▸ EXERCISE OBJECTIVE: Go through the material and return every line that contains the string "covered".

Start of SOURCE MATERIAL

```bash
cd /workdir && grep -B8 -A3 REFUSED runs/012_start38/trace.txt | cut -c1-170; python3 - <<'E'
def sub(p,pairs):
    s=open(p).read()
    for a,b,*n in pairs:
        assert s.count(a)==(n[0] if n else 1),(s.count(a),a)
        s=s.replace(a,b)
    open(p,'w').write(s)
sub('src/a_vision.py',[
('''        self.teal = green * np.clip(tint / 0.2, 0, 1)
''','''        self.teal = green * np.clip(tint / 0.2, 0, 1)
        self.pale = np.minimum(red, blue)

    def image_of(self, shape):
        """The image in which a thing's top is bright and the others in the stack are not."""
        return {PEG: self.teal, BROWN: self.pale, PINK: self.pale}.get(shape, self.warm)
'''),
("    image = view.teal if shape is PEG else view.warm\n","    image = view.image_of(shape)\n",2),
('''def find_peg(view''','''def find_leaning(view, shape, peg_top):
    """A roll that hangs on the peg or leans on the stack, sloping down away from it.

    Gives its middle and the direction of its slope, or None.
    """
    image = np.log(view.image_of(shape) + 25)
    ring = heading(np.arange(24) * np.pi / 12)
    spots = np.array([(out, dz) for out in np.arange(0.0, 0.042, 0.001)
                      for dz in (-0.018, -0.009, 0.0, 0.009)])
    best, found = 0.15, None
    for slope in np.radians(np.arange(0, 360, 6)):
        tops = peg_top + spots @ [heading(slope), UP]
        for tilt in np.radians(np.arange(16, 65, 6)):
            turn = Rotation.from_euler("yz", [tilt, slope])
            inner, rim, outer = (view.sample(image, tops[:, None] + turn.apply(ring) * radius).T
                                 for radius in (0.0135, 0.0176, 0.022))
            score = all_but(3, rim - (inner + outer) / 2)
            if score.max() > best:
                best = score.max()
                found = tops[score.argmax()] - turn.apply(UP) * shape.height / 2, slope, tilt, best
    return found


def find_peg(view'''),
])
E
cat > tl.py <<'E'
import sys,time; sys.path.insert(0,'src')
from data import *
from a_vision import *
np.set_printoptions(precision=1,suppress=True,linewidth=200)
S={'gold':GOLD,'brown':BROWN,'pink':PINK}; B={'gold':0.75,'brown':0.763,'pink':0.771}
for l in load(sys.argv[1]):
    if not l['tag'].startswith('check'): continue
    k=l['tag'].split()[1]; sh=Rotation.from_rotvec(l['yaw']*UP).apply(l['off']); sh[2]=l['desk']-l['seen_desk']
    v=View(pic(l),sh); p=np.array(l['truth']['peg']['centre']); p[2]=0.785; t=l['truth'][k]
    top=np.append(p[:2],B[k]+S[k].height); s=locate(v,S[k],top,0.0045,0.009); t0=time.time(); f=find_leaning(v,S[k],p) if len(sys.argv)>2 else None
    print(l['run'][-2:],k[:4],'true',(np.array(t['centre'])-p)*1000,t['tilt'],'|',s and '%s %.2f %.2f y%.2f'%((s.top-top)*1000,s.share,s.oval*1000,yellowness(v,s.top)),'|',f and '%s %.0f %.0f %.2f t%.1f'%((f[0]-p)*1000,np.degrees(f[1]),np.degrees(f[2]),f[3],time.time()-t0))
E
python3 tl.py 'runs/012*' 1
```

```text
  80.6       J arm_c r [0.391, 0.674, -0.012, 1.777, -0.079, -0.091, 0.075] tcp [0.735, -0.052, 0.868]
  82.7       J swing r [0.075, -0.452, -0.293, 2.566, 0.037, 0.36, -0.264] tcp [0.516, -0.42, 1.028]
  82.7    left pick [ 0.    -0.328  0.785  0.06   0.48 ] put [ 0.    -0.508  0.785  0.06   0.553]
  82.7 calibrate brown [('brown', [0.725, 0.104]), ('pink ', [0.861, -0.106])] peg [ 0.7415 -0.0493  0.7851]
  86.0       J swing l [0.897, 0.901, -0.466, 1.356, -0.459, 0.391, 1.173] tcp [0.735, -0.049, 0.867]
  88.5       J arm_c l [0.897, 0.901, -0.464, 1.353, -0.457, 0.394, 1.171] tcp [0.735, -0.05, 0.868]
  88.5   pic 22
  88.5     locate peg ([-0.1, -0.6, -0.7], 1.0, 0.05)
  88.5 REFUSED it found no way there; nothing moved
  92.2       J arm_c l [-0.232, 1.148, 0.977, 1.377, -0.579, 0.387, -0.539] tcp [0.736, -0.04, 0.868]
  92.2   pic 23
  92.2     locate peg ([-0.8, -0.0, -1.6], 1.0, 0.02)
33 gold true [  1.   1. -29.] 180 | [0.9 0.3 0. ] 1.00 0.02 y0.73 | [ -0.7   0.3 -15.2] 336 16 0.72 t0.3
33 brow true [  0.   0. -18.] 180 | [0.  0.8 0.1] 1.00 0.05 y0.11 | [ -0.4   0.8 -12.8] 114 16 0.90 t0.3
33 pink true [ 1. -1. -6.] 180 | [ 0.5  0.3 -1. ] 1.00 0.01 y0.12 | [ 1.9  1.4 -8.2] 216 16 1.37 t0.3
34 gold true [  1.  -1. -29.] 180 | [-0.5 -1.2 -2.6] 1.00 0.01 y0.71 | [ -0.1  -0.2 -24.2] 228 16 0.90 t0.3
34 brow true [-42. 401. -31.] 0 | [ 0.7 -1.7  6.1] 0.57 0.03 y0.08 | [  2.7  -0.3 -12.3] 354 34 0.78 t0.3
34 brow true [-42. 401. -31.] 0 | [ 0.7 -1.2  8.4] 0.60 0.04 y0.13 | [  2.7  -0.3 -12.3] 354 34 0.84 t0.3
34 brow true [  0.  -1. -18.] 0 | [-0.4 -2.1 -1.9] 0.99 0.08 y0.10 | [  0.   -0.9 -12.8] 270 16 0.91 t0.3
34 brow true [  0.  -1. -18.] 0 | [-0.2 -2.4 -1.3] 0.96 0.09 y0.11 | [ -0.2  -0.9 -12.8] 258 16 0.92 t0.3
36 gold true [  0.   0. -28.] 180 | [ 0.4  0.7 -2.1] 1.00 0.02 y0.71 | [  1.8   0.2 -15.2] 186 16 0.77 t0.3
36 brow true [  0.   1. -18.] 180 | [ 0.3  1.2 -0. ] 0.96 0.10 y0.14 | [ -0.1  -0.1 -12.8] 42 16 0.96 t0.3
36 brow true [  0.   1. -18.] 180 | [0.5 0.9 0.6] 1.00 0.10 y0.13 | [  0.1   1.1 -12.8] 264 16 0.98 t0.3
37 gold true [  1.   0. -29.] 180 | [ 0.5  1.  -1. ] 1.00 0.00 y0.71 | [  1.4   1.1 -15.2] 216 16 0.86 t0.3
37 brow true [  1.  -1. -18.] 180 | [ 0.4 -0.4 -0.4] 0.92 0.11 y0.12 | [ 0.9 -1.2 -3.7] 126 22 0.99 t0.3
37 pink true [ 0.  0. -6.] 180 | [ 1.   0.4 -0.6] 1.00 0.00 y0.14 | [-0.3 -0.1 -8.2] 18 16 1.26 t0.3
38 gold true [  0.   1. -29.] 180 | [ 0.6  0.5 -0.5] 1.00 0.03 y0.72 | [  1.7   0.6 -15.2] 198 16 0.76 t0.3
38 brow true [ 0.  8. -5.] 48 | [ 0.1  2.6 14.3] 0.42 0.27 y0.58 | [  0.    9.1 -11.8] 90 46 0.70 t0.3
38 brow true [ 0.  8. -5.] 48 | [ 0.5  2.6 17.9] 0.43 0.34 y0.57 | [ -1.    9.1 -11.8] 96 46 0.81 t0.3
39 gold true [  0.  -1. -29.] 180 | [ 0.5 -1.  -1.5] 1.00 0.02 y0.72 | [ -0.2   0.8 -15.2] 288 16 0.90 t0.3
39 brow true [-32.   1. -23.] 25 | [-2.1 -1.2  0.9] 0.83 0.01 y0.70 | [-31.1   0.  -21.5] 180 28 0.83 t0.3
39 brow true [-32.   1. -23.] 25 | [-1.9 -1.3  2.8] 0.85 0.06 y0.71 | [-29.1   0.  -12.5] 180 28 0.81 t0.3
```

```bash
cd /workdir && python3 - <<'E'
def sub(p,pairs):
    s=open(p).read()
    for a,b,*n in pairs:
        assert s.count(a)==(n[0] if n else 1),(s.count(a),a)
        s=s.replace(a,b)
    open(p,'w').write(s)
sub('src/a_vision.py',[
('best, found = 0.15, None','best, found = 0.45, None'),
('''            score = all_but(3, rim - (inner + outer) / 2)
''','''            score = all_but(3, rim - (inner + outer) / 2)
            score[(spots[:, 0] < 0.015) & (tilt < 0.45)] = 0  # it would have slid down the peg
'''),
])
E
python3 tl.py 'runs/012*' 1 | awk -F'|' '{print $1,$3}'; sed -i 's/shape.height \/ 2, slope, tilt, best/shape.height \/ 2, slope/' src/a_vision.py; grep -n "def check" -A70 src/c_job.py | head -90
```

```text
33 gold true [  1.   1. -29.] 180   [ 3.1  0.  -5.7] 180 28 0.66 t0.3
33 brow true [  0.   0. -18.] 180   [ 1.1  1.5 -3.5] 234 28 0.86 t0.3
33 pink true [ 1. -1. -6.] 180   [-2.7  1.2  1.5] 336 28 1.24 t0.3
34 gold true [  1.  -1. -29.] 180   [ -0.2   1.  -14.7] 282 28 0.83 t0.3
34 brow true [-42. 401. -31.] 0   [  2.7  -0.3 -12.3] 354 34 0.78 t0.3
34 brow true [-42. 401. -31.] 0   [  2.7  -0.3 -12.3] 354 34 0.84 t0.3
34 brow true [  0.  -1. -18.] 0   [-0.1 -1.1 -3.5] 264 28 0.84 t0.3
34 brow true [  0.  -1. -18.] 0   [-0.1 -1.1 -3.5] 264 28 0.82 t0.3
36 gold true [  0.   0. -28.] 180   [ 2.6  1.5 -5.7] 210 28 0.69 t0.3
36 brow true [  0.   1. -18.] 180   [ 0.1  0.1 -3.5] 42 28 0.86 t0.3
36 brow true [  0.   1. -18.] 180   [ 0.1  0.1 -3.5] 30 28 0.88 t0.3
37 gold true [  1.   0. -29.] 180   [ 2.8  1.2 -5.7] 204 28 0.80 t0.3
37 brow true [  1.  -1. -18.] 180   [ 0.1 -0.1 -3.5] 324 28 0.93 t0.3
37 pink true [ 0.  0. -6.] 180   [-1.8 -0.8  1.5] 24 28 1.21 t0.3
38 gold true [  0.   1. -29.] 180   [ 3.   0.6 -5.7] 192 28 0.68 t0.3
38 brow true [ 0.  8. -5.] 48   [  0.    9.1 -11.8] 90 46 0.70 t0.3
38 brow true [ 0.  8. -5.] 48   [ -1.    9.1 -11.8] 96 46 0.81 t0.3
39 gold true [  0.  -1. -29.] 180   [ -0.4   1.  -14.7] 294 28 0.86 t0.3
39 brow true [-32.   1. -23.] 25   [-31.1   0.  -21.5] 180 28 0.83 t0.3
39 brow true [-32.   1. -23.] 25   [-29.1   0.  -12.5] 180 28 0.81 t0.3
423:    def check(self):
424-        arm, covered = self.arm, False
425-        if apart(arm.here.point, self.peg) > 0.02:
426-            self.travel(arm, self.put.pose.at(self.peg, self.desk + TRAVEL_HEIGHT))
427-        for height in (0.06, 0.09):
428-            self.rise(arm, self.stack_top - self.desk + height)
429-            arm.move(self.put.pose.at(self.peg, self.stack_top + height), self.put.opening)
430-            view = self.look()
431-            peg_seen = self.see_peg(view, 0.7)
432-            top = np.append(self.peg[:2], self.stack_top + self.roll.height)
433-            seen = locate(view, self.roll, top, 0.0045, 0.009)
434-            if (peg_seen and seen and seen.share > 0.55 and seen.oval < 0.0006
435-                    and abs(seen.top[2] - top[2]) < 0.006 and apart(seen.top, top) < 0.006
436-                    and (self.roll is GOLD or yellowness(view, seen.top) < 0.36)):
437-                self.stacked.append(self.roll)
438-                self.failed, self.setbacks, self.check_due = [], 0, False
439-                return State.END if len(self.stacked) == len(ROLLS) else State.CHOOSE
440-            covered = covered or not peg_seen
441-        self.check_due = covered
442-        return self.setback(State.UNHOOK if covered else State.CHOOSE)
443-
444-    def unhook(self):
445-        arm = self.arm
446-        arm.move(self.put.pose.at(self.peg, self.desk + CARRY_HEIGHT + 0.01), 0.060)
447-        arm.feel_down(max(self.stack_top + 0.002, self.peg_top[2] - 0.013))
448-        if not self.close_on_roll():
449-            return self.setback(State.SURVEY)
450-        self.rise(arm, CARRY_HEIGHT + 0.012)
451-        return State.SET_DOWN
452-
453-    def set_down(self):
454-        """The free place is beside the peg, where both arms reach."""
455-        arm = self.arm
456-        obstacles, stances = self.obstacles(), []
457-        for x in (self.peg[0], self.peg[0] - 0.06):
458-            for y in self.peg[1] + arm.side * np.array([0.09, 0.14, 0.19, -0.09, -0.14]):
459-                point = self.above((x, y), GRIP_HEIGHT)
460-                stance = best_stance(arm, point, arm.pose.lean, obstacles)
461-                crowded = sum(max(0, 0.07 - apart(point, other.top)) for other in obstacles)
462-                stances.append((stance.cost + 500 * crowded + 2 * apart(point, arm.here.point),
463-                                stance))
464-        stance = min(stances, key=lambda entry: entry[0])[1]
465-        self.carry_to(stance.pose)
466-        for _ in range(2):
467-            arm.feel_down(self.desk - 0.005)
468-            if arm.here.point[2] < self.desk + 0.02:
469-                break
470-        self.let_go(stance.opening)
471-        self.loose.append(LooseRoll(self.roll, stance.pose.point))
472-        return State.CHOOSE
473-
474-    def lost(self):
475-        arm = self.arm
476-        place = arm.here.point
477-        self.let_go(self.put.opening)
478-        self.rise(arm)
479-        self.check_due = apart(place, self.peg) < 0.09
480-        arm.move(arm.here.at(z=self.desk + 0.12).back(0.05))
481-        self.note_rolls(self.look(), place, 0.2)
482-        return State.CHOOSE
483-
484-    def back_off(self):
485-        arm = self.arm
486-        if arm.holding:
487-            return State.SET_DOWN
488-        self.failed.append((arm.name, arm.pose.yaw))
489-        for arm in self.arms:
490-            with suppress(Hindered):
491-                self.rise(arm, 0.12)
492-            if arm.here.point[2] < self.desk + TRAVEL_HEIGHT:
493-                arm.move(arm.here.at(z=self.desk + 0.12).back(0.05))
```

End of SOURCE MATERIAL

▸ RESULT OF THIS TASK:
424-        arm, covered = self.arm, False
440-            covered = covered or not peg_seen
441-        self.check_due = covered
442-        return self.setback(State.UNHOOK if covered else State.CHOOSE)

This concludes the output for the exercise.